Пушер обманывал мальчишек, на все готовых ради шприца с дурью. Как установили саперы, взрыв должен был прогреметь сразу после активизации детонатора. Взрывников разнесло бы в клочья, так что Пастуху просто не с кем было бы расплачиваться своим снадобьем.
Впрочем, Пастух мог и не знать, что детонатор в бомбе немедленного действия. Его могли не посвятить во все детали готовящейся операции. Так это или нет, сам Пастух, отлично известный полиции Плимута, поведать не мог, поскольку был зарезан в собственной квартире. Посему вопрос, кто стоял за его спиной, оставался открытым. А что торговец наркотиками действовал не по своей инициативе, в этом сомнений не возникало. Зачем пушеру гибель тримарана? Ни за чем. А кому от этого выгода? Тем, кто жизненно, а вернее — финансово заинтересован в устранении фаворита гонки. Однако доказательств причастности к подготовке диверсии кого-либо из дельцов подпольного тотализатора у полиции не было.
Происшедшее заставило не только журналистов заговорить о легкости, с которой на берегах Туманного Альбиона можно раздобыть стрелковое оружие и взрывчатку. Интервью с политиками, возмущенными этим удручающим фактом, заполнили эфир. Речи их были исполнены праведного негодования, чем весьма напоминали те, которыми в предстартовую ночь обменивались собравшиеся на пирсе яхтсмены. Говард морщился: одни эмоции. Ну кто из вас, господа, в состоянии ответить хотя бы на такой простенький вопрос: каким образом попала на британские берега чешская пластиковая взрывчатка из партии, поставленной некогда революционному правительству Сальвадора? А детонаторы китайского производства? Не знаете? Тогда лучше молчите.
В раздражении Говард выключал тайваньскую «мыльницу».
А вокруг все дышало величественным покоем. Океан и человек. Тут все понятно. И в сотрудничестве, когда ветер устойчив, а волны милостивы; и в противостоянии, когда стихия вдруг приходит в исступление, норовя поглотить норовистую скорлупку, с упорством улитки движущуюся к берегам Америки. Тут нет вопросов, одни ответы.
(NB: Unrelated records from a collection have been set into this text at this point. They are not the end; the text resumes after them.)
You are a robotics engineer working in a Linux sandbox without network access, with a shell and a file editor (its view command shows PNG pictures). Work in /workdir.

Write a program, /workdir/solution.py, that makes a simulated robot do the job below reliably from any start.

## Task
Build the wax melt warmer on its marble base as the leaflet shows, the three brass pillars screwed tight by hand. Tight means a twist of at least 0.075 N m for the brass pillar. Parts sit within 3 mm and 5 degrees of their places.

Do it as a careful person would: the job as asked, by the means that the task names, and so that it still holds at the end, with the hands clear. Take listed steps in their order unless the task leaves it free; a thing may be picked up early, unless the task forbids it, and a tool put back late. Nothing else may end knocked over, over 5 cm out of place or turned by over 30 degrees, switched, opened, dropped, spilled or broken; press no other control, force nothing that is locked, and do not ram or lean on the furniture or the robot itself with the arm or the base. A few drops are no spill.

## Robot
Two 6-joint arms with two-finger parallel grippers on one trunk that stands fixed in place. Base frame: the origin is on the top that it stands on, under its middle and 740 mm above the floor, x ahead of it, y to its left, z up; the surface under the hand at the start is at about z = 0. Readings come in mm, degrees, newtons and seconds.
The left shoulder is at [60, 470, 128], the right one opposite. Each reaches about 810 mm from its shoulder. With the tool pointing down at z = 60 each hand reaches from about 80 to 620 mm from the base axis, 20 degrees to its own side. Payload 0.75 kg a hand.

Вот бы Кристину сюда, она бы порадовалась за него.
Он ее сразу узнал.
— Кристина?
Говард возблагодарил небо и секретаршу, соединившую незнакомую женщину с начальником отдела оперативных инвестиций. Такое самовольство категорически запрещалось, и при любом другом случае Говард Баро, покой которого секретарша была нанята охранять, непременно попенял бы ей за это. Но сейчас… Завтра же он вручит ей букет и чек с премиальными. За интуицию тоже надо платить.
— Ты сказала, что ты моя сестра?
— Нет, я попросила соединить меня с мистером Баро. И все.
Будут премиальные! И букет будет.
— Снежинка, как же я рад тебя слышать. Как ты меня нашла?
— Листала «Чикаго трибьюн», а там твоя фотография.
И не просто фотография, мог бы добавить Говард, а снимок с вечеринки в клубе «Эльдорадо», на которой было объявлено о помолвке Говарда Баро с наследницей многомиллионного состояния, американкой в девятом поколении, обворожительной Мэри Хиггинс.
— Поздравляю.
— Спасибо, Кристи. Боже, сколько же мы не виделись!
— Давно. Ты очень изменился, Говард. Ты уже совсем взрослый.
— Еще бы! Я уже почти старый.
— Как мама?
— Ничего. Ты знаешь, отец умер.
— Да, я знаю.
— Но ты не приехала на похороны.
— Я была далеко. В Непале.
— Где?
— В Катманду. Когда вернулась, все было позади. Мама наверняка уже успокоилась, да и не нужно было ей мое сочувствие. Нет ничего отвратительнее неискренних соболезнований посторонних людей.